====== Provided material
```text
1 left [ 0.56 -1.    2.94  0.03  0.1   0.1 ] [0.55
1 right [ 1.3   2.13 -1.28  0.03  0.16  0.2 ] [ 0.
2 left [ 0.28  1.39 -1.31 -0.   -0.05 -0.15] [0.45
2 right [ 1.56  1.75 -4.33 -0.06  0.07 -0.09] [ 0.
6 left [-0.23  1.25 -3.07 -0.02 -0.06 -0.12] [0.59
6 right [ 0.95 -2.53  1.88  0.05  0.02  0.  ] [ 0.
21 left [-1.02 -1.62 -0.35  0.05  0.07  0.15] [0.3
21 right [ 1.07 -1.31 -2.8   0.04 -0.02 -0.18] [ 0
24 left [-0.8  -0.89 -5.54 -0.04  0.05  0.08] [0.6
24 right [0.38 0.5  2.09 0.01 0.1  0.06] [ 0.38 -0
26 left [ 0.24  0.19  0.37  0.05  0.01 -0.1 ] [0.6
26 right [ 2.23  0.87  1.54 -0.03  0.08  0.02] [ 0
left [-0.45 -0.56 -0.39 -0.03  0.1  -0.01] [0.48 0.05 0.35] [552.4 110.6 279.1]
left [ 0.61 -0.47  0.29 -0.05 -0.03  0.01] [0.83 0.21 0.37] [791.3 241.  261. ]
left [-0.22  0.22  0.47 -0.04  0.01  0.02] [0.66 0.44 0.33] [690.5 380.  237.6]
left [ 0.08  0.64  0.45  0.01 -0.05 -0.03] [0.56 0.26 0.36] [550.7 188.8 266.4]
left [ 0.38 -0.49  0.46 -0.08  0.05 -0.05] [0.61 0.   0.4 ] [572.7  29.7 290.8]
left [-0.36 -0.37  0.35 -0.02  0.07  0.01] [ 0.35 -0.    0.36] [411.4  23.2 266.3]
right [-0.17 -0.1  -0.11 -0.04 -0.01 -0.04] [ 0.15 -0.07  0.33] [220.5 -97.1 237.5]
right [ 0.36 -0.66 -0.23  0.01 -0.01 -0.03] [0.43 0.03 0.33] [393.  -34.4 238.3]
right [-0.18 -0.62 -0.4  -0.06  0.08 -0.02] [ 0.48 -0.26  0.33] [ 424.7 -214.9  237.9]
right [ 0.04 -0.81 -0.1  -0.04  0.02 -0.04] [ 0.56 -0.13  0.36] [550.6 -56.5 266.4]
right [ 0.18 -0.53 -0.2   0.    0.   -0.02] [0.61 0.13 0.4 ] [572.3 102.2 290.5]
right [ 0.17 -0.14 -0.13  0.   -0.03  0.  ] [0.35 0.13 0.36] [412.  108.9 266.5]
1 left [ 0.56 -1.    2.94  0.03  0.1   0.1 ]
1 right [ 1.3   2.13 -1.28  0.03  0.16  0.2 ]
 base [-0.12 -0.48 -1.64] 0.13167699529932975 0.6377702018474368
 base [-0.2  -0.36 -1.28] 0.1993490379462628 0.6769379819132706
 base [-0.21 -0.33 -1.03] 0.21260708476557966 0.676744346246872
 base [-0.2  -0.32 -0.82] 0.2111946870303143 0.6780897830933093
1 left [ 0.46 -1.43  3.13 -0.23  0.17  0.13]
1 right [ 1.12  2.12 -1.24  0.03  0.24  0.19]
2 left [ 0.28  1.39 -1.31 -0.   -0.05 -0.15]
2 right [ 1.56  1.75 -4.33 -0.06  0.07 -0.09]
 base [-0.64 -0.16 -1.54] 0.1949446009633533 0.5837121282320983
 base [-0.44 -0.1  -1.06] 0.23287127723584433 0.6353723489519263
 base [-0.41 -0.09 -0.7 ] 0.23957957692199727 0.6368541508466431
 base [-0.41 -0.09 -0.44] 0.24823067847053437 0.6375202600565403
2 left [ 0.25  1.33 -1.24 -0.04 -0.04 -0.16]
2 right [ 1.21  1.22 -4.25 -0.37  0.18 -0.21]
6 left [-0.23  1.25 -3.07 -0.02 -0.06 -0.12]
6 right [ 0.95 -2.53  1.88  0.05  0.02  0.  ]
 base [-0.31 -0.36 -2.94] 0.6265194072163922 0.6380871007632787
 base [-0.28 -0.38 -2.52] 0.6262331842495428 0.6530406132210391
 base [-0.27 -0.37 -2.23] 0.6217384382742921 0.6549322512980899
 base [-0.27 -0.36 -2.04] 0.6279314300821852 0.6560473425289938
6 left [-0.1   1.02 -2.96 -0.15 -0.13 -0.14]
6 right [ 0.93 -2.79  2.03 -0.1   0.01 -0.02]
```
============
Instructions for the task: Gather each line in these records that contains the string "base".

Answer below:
 base [-0.12 -0.48 -1.64] 0.13167699529932975 0.6377702018474368
 base [-0.2  -0.36 -1.28] 0.1993490379462628 0.6769379819132706
 base [-0.21 -0.33 -1.03] 0.21260708476557966 0.676744346246872
 base [-0.2  -0.32 -0.82] 0.2111946870303143 0.6780897830933093
 base [-0.64 -0.16 -1.54] 0.1949446009633533 0.5837121282320983
 base [-0.44 -0.1  -1.06] 0.23287127723584433 0.6353723489519263
 base [-0.41 -0.09 -0.7 ] 0.23957957692199727 0.6368541508466431
 base [-0.41 -0.09 -0.44] 0.24823067847053437 0.6375202600565403
 base [-0.31 -0.36 -2.94] 0.6265194072163922 0.6380871007632787
 base [-0.28 -0.38 -2.52] 0.6262331842495428 0.6530406132210391
 base [-0.27 -0.37 -2.23] 0.6217384382742921 0.6549322512980899
 base [-0.27 -0.36 -2.04] 0.6279314300821852 0.6560473425289938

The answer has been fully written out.